Fifteen minutes ago I was contemplating an all-nighter. My compulsive and impractical need for fact-based decisions led me to a recent The New York Times Magazine article that shared the results of a recent study on the effects of sleep-deprivation. After having perused through the article, I’m inclined to believe I can ill-afford my planned rendezvous with my econ textbook.

The study, conducted by David Dinges, the chief of the division of sleep and chronobiology at the University of Pennsylvania and Hans Van Dongen, a researcher on sleep and performance at Washington State University, measured sustained attention for three groups of sleepers for a period of two weeks. The misfortunate group was allotted only four hours of sleep a day, another group six hours, and the last, cosmically blessed, group slumbered for eight hours every day.

The researchers used Dinges’ Psychomotor Vigilance Test (PVT) that measures response time of the subject made to click the space bar whenever a series of numbers randomly appears on the computer screen. The longer it took them to click, the worse their attention performance score.

It’s not hard to predict that those most revitalized from their prolonged beauty sleep outperformed the other groups. However, what is noteworthy is the deteriorating underperformance of the other two groups. By the end of the two weeks, the extent of impairment for the four-hour group was amounted to the same level of impairment of a person continuously deprived of sleep for 88 hours. The article noted that another Dinges’ study claimed 24 hours without sleep is equivalent to being legally drunk.

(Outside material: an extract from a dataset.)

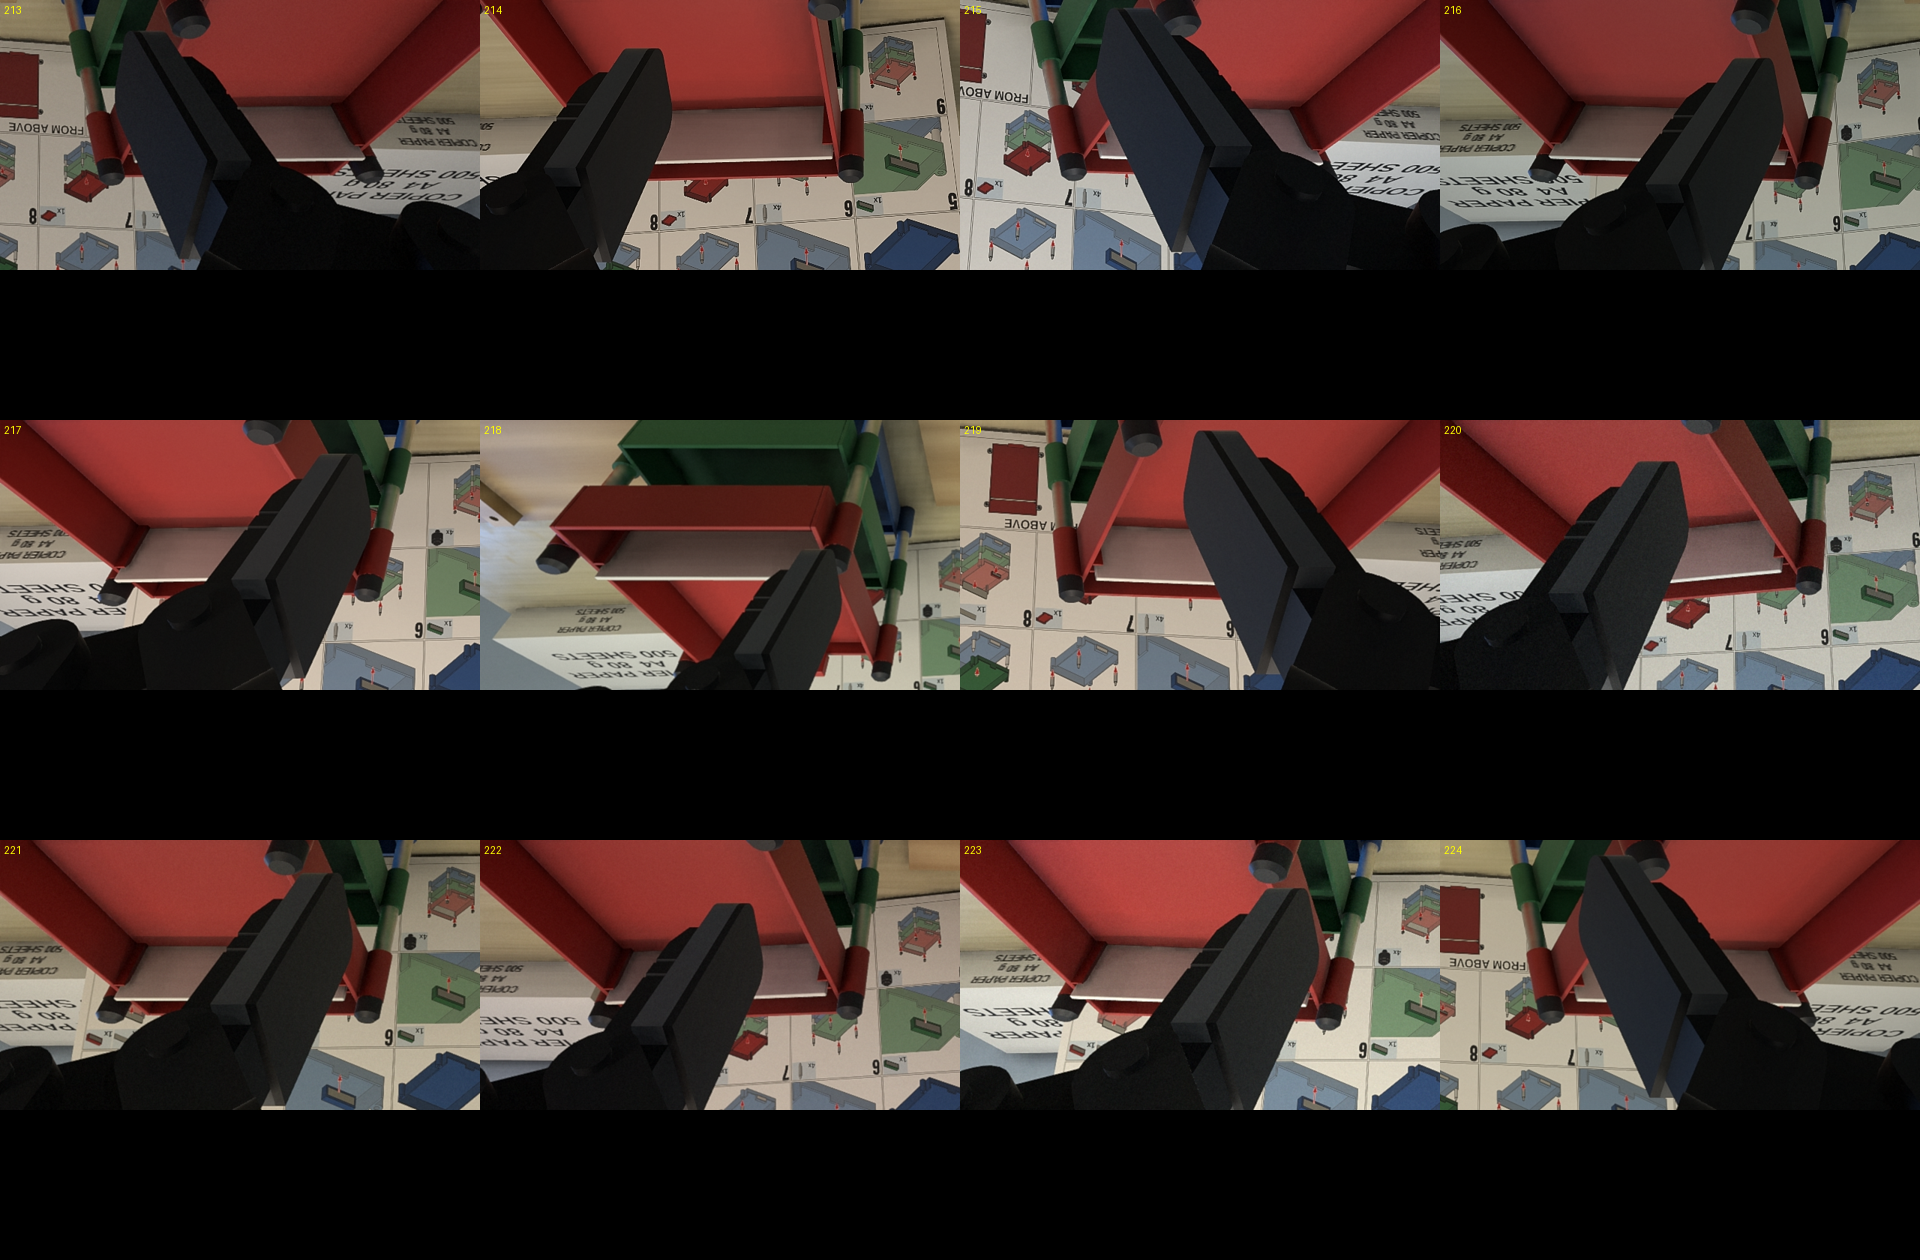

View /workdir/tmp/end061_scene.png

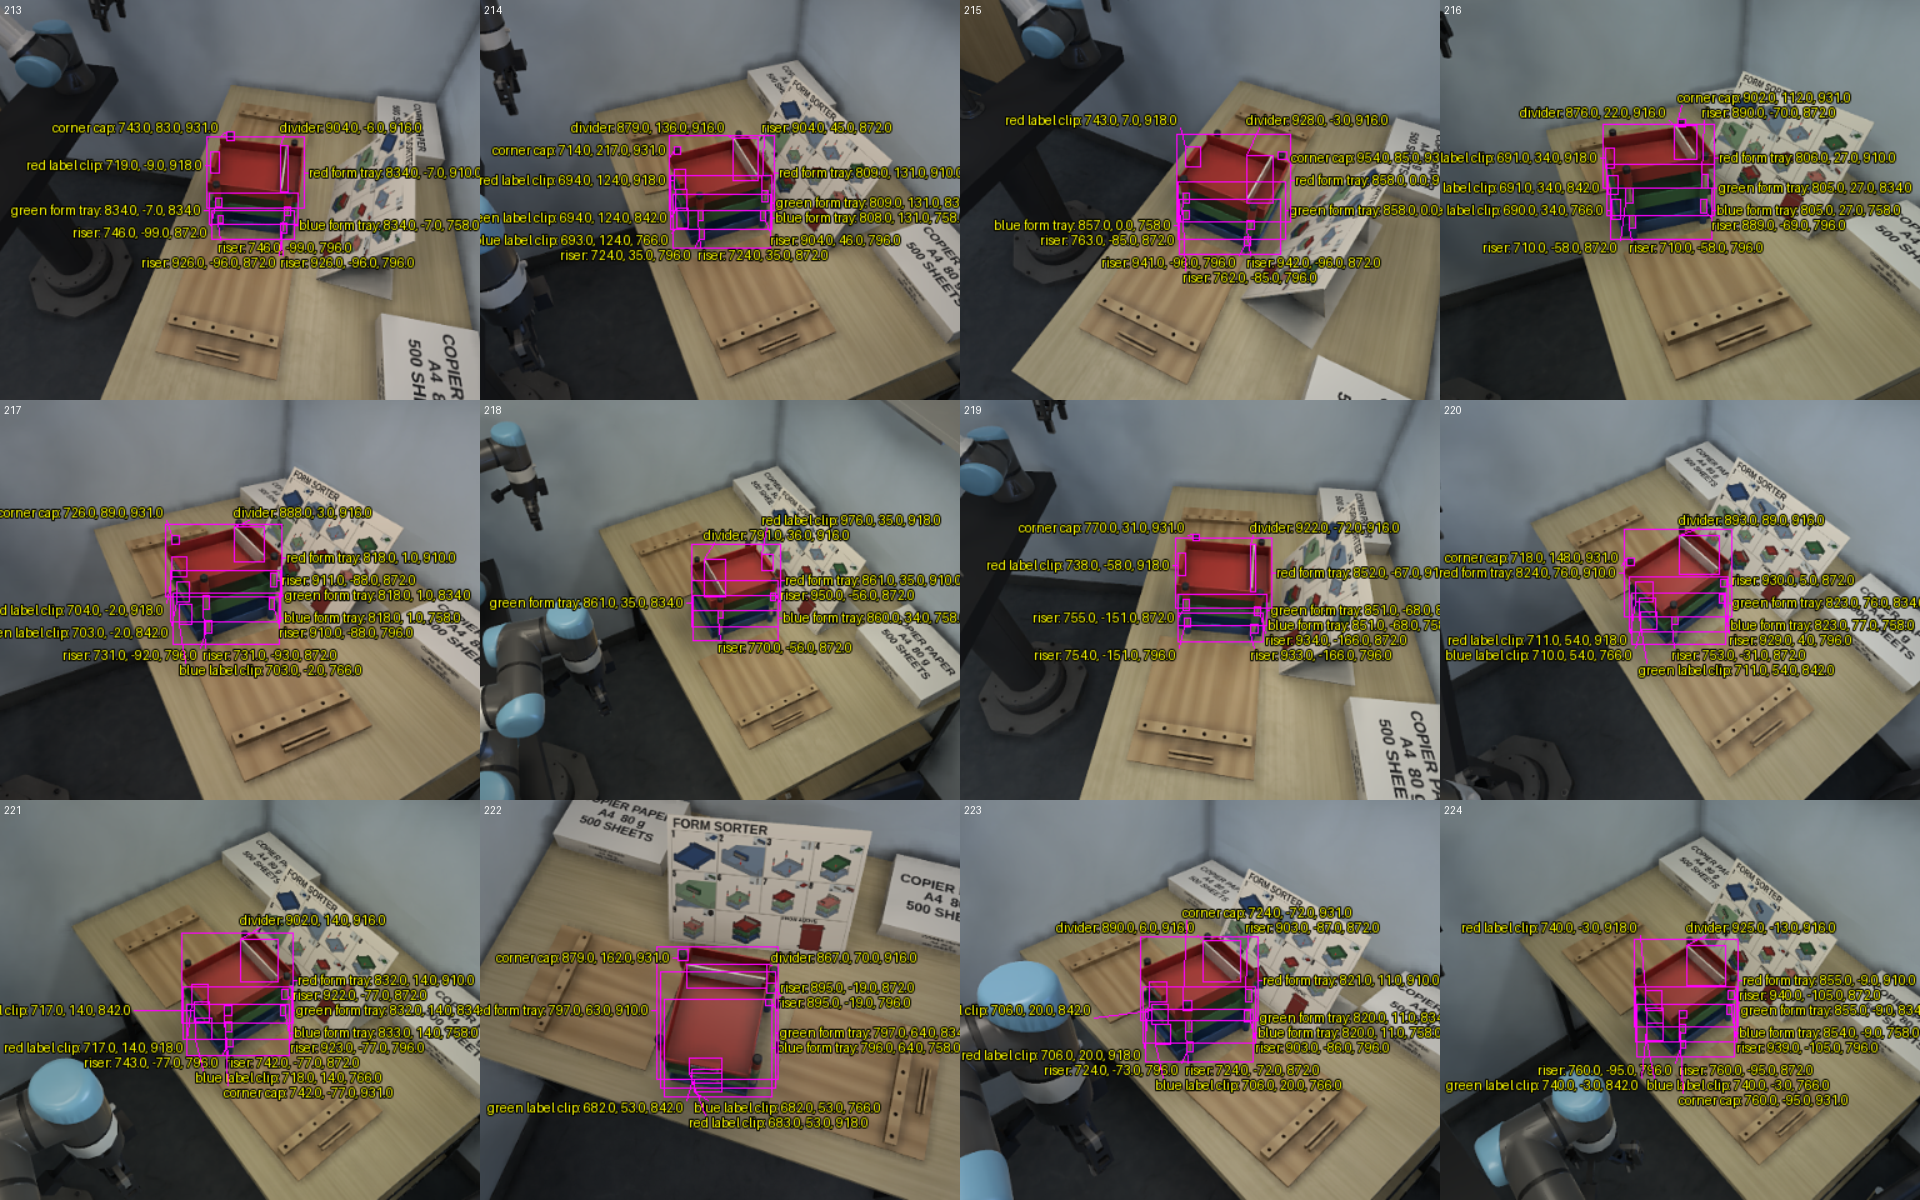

A simple Google search for the PVT allowed me to test this out on myself. Admittedly, my little shut-eye last night would have placed me in the miserable four-hour group, but I felt surprisingly alert thus thinking I would fare well. My deluded self-confidence should have forebode my results.

After happily clicking the mouse as the numbers intermittently appeared on my screen, I frowned at my results, “fatigue has obviously set in and you need to wake up sleepy head.” Displeased, I resolved to do another online PVT. These results were even more wince inducing, “your results show that your alertness may be suboptimal. Consider medical evaluation.”

Apparently, I’m tired. Sufficient sleep is the sine qua non of the next day’s proper mental and physical functioning. The general collegiate tendency as exams loom nearer and work commitments stack up is to eschew healthy habits. Our beds are the first to be abandoned. Instead, we obsequiously surrender to our desks, our books and our computers. Health, it seems, is not a thing of convenience. But according to the study, the marginal utility of each hour of work favored over sleep diminishes much more rapidly than previously thought. The old adage that dictates eight hours of sleep a day as essential, which has been so routinely hammered into my head by my mother, now has further support.

Students droop and stumble out of the libraries during the wee hours having achieved only minimal efficiency. At this most unfruitful night hour, students should swap the books for the bed — on occasion, it’s okay to get a luxuriously serene eight, nine or even ten hours of sleep. And for my compatriots who daily insist on taking advantage of Thompson Library’s extended hours, I wish you the best in your laborious studies. Tonight, thankfully, I’ll be sleeping.